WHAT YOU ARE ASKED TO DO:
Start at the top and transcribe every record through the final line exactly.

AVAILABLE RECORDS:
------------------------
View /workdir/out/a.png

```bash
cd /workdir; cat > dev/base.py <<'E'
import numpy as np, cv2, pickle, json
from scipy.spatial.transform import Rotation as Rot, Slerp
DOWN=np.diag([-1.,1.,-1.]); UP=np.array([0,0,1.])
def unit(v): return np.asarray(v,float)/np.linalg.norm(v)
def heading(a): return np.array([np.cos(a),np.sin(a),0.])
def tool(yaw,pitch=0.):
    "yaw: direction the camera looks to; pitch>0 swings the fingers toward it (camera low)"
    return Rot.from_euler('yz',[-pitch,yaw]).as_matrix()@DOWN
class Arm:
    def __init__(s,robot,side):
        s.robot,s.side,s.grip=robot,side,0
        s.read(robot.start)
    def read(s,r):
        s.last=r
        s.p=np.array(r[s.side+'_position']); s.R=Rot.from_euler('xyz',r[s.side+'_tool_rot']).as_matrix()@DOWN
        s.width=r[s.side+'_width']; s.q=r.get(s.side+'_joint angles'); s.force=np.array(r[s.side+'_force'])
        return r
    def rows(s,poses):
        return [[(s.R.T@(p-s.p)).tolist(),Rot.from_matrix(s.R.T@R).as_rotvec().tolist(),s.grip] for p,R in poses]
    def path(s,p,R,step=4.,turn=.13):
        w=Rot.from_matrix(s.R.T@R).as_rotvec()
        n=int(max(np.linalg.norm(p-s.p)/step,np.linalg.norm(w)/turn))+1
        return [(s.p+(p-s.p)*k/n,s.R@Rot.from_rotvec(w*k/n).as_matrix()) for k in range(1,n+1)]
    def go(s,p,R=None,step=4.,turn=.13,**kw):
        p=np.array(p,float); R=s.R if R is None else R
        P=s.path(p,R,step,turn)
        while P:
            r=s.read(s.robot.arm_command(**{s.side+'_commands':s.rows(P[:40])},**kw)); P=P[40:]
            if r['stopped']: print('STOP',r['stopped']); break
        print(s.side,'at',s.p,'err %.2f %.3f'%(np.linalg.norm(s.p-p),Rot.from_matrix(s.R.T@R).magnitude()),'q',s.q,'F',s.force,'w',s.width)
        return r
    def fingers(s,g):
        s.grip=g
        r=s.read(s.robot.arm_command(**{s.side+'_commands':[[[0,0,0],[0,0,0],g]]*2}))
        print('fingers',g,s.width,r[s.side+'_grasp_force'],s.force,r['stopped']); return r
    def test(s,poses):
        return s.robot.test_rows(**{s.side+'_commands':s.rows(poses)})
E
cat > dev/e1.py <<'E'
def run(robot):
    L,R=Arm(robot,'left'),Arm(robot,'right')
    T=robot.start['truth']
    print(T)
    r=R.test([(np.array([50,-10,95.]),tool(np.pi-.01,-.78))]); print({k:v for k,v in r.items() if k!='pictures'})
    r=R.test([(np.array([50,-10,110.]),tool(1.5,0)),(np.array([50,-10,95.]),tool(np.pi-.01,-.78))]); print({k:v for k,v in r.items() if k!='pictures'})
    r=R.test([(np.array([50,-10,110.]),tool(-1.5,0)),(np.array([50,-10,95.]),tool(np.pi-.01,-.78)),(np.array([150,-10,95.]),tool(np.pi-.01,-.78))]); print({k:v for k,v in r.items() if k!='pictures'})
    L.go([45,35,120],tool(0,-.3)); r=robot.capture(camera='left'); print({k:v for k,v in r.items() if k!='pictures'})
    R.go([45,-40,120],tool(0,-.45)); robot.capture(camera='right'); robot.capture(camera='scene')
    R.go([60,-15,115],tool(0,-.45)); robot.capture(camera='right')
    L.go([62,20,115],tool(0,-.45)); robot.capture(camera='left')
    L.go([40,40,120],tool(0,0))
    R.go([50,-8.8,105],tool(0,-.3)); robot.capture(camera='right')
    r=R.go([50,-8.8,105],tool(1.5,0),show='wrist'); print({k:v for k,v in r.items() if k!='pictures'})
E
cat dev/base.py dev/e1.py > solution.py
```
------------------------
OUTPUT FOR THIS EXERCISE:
View /workdir/out/a.png

```bash
cd /workdir; cat > dev/base.py <<'E'
import numpy as np, cv2, pickle, json
from scipy.spatial.transform import Rotation as Rot, Slerp
DOWN=np.diag([-1.,1.,-1.]); UP=np.array([0,0,1.])
def unit(v): return np.asarray(v,float)/np.linalg.norm(v)
def heading(a): return np.array([np.cos(a),np.sin(a),0.])
def tool(yaw,pitch=0.):
    "yaw: direction the camera looks to; pitch>0 swings the fingers toward it (camera low)"
    return Rot.from_euler('yz',[-pitch,yaw]).as_matrix()@DOWN
class Arm:
    def __init__(s,robot,side):
        s.robot,s.side,s.grip=robot,side,0
        s.read(robot.start)
    def read(s,r):
        s.last=r
        s.p=np.array(r[s.side+'_position']); s.R=Rot.from_euler('xyz',r[s.side+'_tool_rot']).as_matrix()@DOWN
        s.width=r[s.side+'_width']; s.q=r.get(s.side+'_joint angles'); s.force=np.array(r[s.side+'_force'])
        return r
    def rows(s,poses):
        return [[(s.R.T@(p-s.p)).tolist(),Rot.from_matrix(s.R.T@R).as_rotvec().tolist(),s.grip] for p,R in poses]
    def path(s,p,R,step=4.,turn=.13):
        w=Rot.from_matrix(s.R.T@R).as_rotvec()
        n=int(max(np.linalg.norm(p-s.p)/step,np.linalg.norm(w)/turn))+1
        return [(s.p+(p-s.p)*k/n,s.R@Rot.from_rotvec(w*k/n).as_matrix()) for k in range(1,n+1)]
    def go(s,p,R=None,step=4.,turn=.13,**kw):
        p=np.array(p,float); R=s.R if R is None else R
        P=s.path(p,R,step,turn)
        while P:
            r=s.read(s.robot.arm_command(**{s.side+'_commands':s.rows(P[:40])},**kw)); P=P[40:]
            if r['stopped']: print('STOP',r['stopped']); break
        print(s.side,'at',s.p,'err %.2f %.3f'%(np.linalg.norm(s.p-p),Rot.from_matrix(s.R.T@R).magnitude()),'q',s.q,'F',s.force,'w',s.width)
        return r
    def fingers(s,g):
        s.grip=g
        r=s.read(s.robot.arm_command(**{s.side+'_commands':[[[0,0,0],[0,0,0],g]]*2}))
        print('fingers',g,s.width,r[s.side+'_grasp_force'],s.force,r['stopped']); return r
    def test(s,poses):
        return s.robot.test_rows(**{s.side+'_commands':s.rows(poses)})
E
cat > dev/e1.py <<'E'
def run(robot):
    L,R=Arm(robot,'left'),Arm(robot,'right')
    T=robot.start['truth']
    print(T)
    r=R.test([(np.array([50,-10,95.]),tool(np.pi-.01,-.78))]); print({k:v for k,v in r.items() if k!='pictures'})
    r=R.test([(np.array([50,-10,110.]),tool(1.5,0)),(np.array([50,-10,95.]),tool(np.pi-.01,-.78))]); print({k:v for k,v in r.items() if k!='pictures'})
    r=R.test([(np.array([50,-10,110.]),tool(-1.5,0)),(np.array([50,-10,95.]),tool(np.pi-.01,-.78)),(np.array([150,-10,95.]),tool(np.pi-.01,-.78))]); print({k:v for k,v in r.items() if k!='pictures'})
    L.go([45,35,120],tool(0,-.3)); r=robot.capture(camera='left'); print({k:v for k,v in r.items() if k!='pictures'})
    R.go([45,-40,120],tool(0,-.45)); robot.capture(camera='right'); robot.capture(camera='scene')
    R.go([60,-15,115],tool(0,-.45)); robot.capture(camera='right')
    L.go([62,20,115],tool(0,-.45)); robot.capture(camera='left')
    L.go([40,40,120],tool(0,0))
    R.go([50,-8.8,105],tool(0,-.3)); robot.capture(camera='right')
    r=R.go([50,-8.8,105],tool(1.5,0),show='wrist'); print({k:v for k,v in r.items() if k!='pictures'})
E
cat dev/base.py dev/e1.py > solution.py
```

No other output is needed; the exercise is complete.